The idea of identifying data by its hash is older than the web and is many of the systems and tools we use. Git, created in 2005, stores every commit, tree, and blob as objects identified by their SHA-1 hashes. BitTorrent uses content hashes to verify pieces across a distributed swarm. Both systems proved that content-addressed storage works at scale.

Both Git and BitTorrent use a single baked-in hash algorithm and a single data format. Where that becomes a problem (and it inevitably does) is upgrading. Git’s ongoing SHA-1 migration is a cautionary tale: a decade-long effort to move to SHA-256, complicated by the fact that SHA-1 was wired into the format at every level. There was no way for a Git object to announce which hash algorithm it used, because the system assumed there would be only one.

IPFS and Protocol Labs

The InterPlanetary File System emerged from Juan Benet’s work at Stanford, with a whitepaper published on arXiv in July 2014, and Protocol Labs was founded the same year as part of the Y Combinator S14 batch. The IPFS alpha shipped in early 2015.
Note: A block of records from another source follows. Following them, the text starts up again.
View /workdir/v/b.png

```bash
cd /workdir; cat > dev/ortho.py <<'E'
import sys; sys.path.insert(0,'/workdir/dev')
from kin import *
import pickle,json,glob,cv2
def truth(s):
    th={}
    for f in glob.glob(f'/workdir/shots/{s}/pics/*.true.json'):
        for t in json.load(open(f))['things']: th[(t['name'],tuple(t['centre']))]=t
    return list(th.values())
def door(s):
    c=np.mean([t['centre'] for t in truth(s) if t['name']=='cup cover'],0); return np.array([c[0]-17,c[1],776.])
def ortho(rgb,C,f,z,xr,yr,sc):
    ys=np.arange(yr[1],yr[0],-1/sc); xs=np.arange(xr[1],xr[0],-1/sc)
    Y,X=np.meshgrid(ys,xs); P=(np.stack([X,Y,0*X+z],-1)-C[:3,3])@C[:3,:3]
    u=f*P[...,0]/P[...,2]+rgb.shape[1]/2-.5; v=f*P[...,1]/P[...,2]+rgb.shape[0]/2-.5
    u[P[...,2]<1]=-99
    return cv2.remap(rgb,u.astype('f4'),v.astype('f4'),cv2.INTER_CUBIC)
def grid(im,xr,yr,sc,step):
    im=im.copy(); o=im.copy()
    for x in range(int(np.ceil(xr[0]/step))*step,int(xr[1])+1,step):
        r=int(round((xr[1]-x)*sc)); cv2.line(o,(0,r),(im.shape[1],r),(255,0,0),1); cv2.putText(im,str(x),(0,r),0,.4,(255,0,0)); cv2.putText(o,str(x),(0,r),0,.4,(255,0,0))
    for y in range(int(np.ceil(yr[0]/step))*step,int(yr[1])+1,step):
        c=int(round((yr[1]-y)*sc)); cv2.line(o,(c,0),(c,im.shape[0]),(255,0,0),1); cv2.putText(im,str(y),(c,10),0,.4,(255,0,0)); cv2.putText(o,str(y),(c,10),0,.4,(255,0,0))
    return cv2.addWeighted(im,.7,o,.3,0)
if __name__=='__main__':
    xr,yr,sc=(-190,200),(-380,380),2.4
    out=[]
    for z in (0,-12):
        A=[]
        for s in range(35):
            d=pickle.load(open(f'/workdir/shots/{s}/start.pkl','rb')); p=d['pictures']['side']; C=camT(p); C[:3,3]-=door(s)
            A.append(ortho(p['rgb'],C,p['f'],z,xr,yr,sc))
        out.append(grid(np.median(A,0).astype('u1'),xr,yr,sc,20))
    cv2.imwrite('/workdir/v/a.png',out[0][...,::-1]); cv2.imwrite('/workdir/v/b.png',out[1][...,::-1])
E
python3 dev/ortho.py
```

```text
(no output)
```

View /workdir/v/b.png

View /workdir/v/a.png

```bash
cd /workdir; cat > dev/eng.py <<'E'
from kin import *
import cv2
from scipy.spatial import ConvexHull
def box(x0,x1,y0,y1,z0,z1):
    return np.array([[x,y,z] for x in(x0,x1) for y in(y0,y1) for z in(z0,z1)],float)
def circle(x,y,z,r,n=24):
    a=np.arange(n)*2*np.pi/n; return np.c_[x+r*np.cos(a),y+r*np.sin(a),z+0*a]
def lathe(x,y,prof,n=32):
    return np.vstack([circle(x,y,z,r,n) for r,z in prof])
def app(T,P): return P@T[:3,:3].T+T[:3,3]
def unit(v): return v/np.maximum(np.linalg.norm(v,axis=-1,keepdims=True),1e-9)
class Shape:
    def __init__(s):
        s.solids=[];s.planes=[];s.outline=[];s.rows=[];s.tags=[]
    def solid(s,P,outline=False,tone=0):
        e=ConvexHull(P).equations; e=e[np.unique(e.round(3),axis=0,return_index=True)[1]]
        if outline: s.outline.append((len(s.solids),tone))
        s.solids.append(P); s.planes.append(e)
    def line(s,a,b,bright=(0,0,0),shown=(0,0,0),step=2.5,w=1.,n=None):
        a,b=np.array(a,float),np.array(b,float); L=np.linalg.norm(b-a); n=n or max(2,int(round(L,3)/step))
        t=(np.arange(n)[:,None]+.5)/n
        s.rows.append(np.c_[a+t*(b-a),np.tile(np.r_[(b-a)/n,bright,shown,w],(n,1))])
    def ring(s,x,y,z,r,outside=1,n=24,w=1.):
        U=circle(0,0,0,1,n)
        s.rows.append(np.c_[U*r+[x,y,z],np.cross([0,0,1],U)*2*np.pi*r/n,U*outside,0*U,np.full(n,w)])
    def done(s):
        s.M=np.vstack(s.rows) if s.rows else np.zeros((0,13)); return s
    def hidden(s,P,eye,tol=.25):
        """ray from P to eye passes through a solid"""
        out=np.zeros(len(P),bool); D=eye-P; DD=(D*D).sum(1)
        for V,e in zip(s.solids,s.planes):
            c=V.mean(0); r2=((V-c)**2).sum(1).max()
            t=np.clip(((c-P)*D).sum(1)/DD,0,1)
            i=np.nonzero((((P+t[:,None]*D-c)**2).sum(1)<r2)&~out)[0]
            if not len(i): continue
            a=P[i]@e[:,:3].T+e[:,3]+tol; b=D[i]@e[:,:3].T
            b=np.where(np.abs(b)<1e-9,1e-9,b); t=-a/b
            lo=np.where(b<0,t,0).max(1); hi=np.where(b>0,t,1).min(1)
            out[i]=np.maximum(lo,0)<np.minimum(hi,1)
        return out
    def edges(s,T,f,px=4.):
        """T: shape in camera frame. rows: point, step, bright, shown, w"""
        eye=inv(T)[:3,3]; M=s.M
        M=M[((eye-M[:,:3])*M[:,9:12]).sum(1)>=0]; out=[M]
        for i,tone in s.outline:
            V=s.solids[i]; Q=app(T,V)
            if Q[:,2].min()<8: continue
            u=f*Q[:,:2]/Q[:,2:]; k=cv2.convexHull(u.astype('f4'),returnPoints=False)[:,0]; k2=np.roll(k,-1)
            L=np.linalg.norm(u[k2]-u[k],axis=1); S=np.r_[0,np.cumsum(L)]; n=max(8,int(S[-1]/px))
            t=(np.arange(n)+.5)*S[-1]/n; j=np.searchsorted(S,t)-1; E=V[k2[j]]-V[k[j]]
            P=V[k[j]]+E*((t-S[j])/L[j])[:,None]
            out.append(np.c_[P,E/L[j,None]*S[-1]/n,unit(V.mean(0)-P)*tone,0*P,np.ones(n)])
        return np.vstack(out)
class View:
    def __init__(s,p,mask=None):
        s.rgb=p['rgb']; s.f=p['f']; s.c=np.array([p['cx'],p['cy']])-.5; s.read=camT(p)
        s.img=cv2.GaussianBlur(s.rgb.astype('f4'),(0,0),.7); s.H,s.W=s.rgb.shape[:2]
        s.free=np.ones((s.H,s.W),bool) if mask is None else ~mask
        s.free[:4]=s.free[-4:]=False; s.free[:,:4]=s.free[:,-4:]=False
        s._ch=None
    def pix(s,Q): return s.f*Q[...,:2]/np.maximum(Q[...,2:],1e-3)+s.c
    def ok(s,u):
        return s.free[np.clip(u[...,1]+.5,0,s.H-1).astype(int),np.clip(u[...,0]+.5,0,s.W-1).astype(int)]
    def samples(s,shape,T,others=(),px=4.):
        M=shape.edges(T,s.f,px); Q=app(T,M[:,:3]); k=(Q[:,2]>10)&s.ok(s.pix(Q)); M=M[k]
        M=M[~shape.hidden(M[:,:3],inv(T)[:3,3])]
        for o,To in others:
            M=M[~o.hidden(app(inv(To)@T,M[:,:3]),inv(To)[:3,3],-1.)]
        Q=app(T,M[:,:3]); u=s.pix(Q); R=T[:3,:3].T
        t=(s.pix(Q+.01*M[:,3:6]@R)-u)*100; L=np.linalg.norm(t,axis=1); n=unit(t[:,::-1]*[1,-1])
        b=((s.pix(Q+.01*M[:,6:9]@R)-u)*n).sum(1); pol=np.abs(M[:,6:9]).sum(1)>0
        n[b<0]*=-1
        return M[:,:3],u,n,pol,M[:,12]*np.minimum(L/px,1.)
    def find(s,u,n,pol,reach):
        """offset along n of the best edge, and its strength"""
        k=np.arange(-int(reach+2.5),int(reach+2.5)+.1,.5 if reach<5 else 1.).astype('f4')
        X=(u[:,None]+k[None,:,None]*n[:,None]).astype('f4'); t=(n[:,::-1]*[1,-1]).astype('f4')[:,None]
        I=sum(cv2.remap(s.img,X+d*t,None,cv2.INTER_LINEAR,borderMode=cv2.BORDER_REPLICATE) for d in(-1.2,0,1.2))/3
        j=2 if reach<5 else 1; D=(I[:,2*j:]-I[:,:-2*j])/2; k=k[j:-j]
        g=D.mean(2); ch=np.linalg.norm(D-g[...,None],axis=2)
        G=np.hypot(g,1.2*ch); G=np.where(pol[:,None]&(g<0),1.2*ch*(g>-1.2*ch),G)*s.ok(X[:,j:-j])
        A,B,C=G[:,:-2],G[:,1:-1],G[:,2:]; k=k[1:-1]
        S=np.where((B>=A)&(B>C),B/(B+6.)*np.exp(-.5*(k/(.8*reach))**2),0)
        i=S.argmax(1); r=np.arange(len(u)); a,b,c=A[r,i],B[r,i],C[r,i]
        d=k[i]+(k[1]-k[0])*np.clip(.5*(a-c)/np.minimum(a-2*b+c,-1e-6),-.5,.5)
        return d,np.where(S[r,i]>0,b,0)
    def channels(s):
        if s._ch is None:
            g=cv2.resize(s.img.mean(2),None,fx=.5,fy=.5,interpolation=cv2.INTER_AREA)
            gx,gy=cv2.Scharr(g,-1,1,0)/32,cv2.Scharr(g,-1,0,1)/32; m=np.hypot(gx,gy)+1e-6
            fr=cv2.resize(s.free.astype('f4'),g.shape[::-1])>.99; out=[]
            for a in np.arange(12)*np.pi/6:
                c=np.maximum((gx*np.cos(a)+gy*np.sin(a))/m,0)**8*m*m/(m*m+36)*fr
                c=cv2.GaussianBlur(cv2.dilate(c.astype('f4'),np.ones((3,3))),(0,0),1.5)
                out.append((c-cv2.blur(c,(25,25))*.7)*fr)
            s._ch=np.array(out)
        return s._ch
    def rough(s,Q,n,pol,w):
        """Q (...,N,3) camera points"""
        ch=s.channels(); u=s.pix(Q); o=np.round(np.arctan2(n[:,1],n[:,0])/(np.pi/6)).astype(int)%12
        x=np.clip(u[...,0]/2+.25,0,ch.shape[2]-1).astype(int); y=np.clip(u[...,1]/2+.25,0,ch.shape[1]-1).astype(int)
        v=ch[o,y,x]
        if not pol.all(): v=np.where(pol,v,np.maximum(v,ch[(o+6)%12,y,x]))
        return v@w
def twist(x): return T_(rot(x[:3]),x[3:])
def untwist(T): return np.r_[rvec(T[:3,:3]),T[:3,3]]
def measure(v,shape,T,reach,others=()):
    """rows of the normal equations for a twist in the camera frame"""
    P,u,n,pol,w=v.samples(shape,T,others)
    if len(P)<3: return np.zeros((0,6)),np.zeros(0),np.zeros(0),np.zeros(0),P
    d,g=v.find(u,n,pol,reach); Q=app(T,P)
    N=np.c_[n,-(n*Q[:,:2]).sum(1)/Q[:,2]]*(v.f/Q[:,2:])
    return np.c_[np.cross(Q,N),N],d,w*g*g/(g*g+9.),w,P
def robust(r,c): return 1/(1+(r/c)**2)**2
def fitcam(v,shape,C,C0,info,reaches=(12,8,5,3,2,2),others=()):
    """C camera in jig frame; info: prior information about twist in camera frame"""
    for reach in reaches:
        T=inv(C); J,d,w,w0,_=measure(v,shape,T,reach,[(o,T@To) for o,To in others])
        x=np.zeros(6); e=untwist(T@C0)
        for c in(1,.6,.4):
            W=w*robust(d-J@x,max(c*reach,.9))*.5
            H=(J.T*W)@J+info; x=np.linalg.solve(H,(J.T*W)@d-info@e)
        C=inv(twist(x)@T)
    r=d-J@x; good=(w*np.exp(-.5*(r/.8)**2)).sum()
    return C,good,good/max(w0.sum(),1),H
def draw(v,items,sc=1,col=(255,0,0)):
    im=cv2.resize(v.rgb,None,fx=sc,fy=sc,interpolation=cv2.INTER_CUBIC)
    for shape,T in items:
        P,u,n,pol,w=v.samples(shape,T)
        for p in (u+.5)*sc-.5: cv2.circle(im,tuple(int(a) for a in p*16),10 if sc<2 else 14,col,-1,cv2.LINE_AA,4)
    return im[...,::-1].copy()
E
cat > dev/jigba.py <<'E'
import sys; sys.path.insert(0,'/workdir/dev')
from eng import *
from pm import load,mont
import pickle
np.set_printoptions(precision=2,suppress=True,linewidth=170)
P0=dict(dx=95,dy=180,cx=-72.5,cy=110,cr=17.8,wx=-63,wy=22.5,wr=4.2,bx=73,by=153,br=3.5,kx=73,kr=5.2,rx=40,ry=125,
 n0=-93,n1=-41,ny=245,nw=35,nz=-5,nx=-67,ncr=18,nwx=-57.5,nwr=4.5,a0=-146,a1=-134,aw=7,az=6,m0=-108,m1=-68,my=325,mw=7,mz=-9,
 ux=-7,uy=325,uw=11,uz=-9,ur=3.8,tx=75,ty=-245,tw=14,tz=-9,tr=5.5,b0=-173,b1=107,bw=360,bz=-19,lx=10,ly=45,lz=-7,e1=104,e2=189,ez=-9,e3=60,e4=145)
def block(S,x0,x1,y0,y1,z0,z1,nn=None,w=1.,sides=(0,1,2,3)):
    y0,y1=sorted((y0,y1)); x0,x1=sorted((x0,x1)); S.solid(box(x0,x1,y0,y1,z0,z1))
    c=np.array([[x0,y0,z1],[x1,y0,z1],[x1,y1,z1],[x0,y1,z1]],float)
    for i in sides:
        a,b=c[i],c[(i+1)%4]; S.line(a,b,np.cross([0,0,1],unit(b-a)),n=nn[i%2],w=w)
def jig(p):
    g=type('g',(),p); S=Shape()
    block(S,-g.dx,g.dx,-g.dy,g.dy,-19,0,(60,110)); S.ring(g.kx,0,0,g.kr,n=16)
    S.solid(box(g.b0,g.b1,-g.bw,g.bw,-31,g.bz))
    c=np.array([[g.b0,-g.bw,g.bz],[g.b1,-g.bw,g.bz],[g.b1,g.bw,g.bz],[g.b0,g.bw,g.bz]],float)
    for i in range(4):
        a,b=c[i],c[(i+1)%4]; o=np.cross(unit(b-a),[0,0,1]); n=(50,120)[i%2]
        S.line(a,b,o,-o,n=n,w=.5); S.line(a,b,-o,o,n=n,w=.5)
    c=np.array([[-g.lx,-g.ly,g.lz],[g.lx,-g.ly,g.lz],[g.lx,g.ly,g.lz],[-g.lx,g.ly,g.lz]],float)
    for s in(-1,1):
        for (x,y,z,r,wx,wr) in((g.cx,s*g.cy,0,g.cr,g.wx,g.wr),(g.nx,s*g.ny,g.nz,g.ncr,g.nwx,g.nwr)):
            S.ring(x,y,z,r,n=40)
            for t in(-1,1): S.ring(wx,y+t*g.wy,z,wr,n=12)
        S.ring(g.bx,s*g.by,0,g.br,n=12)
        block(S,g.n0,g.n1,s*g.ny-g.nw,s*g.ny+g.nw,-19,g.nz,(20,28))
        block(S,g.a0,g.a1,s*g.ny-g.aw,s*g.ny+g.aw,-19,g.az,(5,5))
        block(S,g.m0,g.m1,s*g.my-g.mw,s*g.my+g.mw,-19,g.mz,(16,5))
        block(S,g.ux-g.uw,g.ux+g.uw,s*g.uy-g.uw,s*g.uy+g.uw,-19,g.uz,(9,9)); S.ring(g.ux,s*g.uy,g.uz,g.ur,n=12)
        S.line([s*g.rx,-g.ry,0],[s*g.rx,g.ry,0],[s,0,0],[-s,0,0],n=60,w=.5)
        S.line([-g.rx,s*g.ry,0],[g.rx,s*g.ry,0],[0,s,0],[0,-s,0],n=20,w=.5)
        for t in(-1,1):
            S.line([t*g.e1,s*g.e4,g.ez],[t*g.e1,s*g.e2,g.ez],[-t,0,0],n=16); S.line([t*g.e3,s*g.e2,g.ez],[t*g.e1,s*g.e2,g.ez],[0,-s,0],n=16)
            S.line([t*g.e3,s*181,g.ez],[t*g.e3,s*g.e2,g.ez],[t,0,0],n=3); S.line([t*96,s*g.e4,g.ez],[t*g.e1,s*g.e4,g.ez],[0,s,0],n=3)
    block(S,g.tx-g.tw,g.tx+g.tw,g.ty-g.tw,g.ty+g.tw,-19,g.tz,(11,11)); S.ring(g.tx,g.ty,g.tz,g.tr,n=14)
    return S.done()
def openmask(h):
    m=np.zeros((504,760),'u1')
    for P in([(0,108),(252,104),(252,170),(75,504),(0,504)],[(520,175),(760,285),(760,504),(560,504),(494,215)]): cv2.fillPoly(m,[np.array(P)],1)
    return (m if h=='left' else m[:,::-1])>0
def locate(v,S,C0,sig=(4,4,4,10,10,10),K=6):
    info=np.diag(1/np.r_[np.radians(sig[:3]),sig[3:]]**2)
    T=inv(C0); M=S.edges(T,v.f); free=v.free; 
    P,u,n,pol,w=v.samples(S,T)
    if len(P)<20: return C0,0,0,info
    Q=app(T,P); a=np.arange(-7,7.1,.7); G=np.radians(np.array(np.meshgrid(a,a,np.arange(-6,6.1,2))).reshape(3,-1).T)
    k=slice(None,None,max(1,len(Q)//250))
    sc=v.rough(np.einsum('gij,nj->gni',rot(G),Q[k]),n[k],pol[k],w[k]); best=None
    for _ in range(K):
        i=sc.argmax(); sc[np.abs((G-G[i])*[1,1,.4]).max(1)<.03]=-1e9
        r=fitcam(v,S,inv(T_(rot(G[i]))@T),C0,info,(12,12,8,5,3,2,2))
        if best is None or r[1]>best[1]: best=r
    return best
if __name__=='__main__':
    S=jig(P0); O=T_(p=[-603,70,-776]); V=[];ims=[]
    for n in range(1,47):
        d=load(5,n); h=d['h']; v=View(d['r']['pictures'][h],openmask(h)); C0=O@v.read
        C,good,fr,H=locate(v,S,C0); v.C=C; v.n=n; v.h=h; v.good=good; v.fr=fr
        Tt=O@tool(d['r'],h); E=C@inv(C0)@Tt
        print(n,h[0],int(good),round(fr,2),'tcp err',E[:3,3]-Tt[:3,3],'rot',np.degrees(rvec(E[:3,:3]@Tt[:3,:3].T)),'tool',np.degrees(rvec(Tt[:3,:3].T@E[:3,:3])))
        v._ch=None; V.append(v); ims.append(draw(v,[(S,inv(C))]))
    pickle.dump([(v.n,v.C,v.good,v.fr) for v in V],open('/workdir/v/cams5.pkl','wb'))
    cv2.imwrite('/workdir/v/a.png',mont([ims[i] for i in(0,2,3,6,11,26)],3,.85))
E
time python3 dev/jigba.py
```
Early IPFS used simple base58btc-encoded multihashes as identifiers like the Qm... strings that many developers still know. These worked well for IPFS’s first use case, which was content-addressed file storage. But as the project grew to link data formats such as Ethereum blocks, Git objects, and CBOR structures, identifiers needed to include format information alongside the hash. A plain multihash could tell you which hash algorithm was used, but not how to interpret the data it pointed to.

The Multiformats project

Protocol Labs started the Multiformats project around 2016. This is a group of self-describing protocols created to solve the “hardcoded assumptions” problem that affected earlier systems. The family includes three main parts.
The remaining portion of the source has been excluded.